Note. -- This sketch was read some years ago at one of the anniversary meetings
of the Lake County Old Settlers' Association, by T. H.
Ball, the title then being "My First Home in the West, or Old City West."
As written for that occasion it is quite different in form
from what it would be if written now for this
work. But the author hopes that no apology is really needed for inserting it
here in its full form as it was then written and read.
The village, for it was more than a hamlet, that bore this significant name,
among the earliest of those commenced in the county of Porter, is recognized as
having had a very short existence.
Before proceeding to give what may now be rescued from
oblivion of its actual history, I may be allowed to notice this question
which some might ask, Why try to preserve any history of a place that was so
shortlived? As planned for a large Lake Michigan city, it proved to be a failure
and not a success. Let then, the oblivion which it merits cover all its history.
Or the question may be stated thus: Of what use so far as the objects of history
are concerned can the records of this short-lived village be? The first question
or the first form of the inquiry, may be answered by another question. Why do
wealthy families, and sometimes families not abounding in wealth, often
310
place in their burial grounds a costly slab or marble monument on which is
engraved the name, perhaps the date also of the birth and of the death, of some
little infant? An answer to this question will suggest an answer to the other.
The "little cottage girl" whom the poet Wordsworth met, herself but "eight years
old," immortalized in his beautiful little poem, held as firmly to her
relationship to her dead brother and sister as to her living ones. And surely no
local history can be complete which treats of white man's occupancy; that does
not give some account of attempted colonies and settlements and villages and
towns and cities, as well as of those that succeeded and are in existence now.
The pupils in our schools who have learned of Plymouth and of Boston Bay
colonies in New England history, but who know nothing of Weston's Colony,
commenced "in the summer when nature laughed and the hillsides were gay with
flowers, and the air sweet with the songs of birds," as a chronicler has said,
giving the contrast between it and old Plymouth, -- these have missed one of the
grandest lessons taught by those old colonial settlements.
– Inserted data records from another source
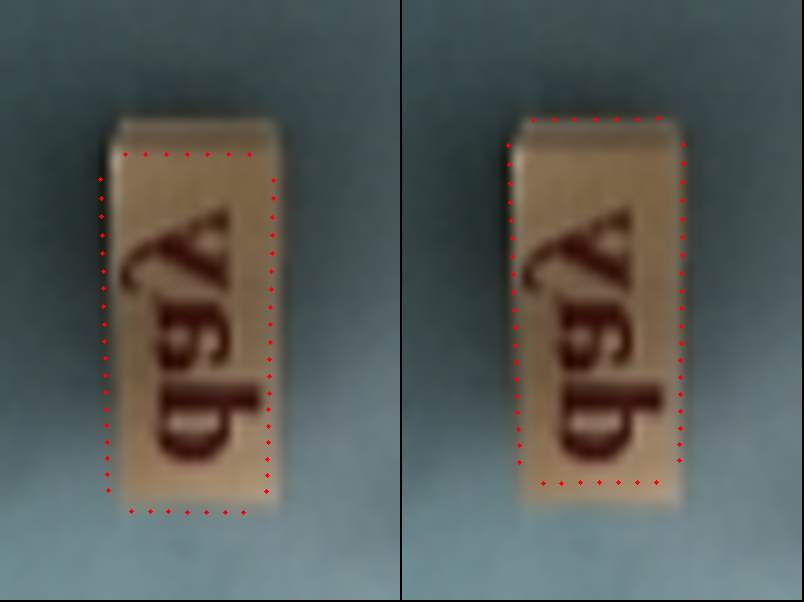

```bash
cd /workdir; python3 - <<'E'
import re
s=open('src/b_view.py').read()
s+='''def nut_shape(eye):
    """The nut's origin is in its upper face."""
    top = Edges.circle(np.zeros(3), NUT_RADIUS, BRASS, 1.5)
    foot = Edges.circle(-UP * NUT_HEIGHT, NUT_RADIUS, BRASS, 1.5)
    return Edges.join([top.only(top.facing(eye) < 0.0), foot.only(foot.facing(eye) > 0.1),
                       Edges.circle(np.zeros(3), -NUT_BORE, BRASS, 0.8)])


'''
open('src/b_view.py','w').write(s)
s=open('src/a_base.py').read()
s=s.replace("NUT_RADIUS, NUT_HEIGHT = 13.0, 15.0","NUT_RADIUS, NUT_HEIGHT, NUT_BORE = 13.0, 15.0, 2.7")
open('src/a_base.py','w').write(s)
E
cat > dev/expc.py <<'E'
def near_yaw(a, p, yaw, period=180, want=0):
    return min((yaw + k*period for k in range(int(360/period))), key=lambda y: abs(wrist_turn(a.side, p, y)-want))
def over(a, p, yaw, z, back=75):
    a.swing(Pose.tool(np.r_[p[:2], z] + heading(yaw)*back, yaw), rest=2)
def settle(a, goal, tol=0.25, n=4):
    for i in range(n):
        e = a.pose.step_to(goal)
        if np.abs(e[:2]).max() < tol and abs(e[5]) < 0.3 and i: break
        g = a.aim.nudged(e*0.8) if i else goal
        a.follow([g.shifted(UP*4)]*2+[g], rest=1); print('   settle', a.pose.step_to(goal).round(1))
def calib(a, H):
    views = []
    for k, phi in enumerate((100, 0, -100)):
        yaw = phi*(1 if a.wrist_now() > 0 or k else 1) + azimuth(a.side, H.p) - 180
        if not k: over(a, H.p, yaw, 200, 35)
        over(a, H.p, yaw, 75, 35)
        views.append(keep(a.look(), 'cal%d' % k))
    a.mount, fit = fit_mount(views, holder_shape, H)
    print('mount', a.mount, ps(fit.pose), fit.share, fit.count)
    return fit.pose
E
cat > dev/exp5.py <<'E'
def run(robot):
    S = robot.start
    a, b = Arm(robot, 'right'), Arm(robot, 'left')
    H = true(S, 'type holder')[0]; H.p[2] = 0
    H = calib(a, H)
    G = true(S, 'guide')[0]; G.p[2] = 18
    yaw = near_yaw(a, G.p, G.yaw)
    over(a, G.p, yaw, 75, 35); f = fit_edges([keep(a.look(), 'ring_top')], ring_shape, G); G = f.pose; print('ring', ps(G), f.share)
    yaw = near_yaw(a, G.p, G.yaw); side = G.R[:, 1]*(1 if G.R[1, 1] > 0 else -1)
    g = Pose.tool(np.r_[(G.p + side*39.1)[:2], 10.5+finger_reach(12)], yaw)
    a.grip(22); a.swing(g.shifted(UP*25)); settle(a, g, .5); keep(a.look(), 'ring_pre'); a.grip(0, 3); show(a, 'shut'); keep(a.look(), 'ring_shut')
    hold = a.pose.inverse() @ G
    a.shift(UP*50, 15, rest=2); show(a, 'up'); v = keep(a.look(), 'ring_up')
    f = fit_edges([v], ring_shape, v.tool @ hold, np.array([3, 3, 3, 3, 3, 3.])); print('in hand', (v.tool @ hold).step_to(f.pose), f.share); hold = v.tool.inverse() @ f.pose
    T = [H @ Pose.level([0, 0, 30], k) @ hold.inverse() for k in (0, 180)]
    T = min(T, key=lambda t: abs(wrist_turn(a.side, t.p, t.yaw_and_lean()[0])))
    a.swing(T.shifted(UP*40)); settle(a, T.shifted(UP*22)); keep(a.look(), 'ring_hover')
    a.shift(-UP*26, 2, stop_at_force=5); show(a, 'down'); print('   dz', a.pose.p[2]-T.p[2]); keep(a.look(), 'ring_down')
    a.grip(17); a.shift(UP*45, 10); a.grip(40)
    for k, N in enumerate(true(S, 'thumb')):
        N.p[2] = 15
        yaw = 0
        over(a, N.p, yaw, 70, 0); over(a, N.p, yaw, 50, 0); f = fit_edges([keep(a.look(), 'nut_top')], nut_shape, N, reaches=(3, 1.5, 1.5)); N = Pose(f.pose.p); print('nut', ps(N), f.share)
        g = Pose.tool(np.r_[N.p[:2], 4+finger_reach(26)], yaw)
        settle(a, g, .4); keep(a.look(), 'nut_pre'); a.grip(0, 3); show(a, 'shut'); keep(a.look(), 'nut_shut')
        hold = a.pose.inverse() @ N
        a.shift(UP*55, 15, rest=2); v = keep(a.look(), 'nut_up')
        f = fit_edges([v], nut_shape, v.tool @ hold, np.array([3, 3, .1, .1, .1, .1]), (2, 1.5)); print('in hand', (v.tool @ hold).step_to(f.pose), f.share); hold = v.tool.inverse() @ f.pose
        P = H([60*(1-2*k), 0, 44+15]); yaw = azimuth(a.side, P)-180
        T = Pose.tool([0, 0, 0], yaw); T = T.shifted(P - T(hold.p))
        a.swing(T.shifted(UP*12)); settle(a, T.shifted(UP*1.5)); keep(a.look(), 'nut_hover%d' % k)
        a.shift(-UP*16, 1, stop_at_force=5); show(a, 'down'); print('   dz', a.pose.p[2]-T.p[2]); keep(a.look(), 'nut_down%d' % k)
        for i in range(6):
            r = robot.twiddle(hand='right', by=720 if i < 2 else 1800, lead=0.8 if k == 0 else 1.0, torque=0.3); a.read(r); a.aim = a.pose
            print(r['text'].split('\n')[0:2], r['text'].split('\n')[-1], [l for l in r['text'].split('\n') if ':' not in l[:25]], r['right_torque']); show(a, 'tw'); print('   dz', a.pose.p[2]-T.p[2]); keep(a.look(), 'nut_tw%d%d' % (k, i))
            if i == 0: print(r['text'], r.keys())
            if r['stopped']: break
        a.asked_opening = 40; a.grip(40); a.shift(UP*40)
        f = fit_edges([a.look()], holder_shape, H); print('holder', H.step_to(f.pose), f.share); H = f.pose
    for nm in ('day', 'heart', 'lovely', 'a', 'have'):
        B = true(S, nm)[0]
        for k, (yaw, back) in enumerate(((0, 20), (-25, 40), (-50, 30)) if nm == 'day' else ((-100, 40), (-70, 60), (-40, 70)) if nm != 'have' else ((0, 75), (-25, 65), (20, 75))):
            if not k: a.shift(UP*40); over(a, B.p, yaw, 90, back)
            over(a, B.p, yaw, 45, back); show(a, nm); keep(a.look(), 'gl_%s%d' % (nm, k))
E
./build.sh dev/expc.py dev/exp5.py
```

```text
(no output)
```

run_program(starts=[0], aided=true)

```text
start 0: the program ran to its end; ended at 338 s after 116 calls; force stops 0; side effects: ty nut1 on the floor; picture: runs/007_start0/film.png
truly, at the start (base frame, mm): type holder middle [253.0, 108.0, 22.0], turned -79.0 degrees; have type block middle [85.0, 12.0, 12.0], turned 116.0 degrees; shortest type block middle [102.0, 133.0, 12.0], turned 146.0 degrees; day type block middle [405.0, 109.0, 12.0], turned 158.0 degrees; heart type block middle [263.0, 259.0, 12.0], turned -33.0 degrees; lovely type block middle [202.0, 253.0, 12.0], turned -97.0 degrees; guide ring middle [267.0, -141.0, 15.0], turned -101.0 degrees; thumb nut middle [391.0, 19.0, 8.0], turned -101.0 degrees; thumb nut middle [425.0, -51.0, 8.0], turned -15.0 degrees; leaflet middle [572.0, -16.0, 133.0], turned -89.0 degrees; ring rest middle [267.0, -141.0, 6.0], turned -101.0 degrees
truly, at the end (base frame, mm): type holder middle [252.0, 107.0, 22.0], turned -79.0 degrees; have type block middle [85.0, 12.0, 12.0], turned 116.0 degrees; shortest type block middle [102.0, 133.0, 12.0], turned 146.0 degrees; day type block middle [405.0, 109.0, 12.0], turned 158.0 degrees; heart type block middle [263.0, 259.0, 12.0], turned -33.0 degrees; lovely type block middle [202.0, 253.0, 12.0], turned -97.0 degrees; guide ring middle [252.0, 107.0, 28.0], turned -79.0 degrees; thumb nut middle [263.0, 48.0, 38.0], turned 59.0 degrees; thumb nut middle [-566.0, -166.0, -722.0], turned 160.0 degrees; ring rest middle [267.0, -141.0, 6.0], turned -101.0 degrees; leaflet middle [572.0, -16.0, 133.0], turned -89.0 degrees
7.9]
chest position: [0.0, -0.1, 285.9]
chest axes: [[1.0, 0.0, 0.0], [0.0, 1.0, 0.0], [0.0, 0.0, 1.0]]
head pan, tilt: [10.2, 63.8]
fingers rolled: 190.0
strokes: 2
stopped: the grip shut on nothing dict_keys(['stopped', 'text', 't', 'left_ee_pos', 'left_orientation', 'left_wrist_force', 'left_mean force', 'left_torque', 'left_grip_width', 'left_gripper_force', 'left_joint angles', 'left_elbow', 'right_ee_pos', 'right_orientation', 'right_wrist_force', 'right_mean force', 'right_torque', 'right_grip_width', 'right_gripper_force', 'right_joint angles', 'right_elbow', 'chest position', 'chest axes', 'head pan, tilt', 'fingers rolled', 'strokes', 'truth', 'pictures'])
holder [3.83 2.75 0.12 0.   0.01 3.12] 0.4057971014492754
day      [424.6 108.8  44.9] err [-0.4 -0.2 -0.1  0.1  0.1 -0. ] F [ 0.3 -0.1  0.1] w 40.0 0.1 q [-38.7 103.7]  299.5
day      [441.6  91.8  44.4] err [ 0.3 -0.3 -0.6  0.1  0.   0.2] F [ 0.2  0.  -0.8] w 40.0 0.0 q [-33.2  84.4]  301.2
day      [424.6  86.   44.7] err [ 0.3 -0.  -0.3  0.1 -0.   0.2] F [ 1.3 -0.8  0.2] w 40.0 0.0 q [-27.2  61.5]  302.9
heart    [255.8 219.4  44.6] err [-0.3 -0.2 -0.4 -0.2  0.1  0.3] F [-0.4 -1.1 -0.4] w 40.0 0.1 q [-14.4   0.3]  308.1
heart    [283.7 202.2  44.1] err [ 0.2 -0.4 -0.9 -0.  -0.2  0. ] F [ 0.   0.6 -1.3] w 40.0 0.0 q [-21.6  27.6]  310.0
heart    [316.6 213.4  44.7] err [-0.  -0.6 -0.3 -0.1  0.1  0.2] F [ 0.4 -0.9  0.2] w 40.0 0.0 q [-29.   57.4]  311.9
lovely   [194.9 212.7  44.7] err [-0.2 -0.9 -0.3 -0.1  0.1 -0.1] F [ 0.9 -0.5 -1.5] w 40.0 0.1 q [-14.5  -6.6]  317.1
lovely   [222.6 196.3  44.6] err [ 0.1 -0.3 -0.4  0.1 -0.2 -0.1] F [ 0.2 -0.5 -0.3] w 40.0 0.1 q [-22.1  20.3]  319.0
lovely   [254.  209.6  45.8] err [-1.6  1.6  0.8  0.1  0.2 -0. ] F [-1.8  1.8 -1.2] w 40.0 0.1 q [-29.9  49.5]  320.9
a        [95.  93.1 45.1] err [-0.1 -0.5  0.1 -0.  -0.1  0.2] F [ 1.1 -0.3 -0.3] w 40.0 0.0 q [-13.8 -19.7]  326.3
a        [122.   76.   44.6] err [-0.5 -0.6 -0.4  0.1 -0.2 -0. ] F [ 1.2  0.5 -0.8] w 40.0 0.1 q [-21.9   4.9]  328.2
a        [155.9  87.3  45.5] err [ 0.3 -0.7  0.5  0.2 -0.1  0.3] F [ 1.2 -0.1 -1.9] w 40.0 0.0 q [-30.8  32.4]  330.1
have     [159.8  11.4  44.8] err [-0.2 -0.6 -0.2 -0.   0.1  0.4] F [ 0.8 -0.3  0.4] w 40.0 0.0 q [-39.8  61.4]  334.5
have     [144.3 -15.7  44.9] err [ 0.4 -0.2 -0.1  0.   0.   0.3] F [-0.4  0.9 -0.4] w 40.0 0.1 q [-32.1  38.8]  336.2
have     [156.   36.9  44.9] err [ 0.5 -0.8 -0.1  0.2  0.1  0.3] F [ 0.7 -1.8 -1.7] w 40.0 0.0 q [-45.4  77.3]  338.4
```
And those who have had no means of examining the records of the Spanish attempt
to found a colony in Virginia, on the Rappahannock called the first European
settlement in Virginia, made in the fall and winter of 1570, have missed one
grand mental picture, which would have shown them Melendez, "the founder of
Saint Augustine, the butcher of Ribault, the chosen commander of the Invincible
Armada, as he stood surrounded by his grim warriors, planting the standard of
Spain on the banks of the Potomac."
But the question in its other form suggests the in-
311
quiry, What are the real objects, the purposes, for
which human history is, or ought to be written? Is it not largely to teach
lessons, to impart instruction, to furnish warnings, to offer encouragements, to
stimulate to new and praiseworthy undertakings, and to furnish some guide that
may secure others against failure? And, if so, the history of failures as well
as of successes may be equally valuable. Chicago,
Indiana City, City West, Michigan City, all
started some fifty years ago (when this was written) with the hope of becoming
large, lake shore cities, great marts of trade, with fine harbors, abundance of
shipping, large warehouses, centers of commerce where would be bought and sold
large amounts of costly merchandise. One succeeded, beyond, doubtless, the most
sanguine hopes of its founders. Two failed entirely and are not. The fourth
succeeded, slowly for a time, but at length reasonably well.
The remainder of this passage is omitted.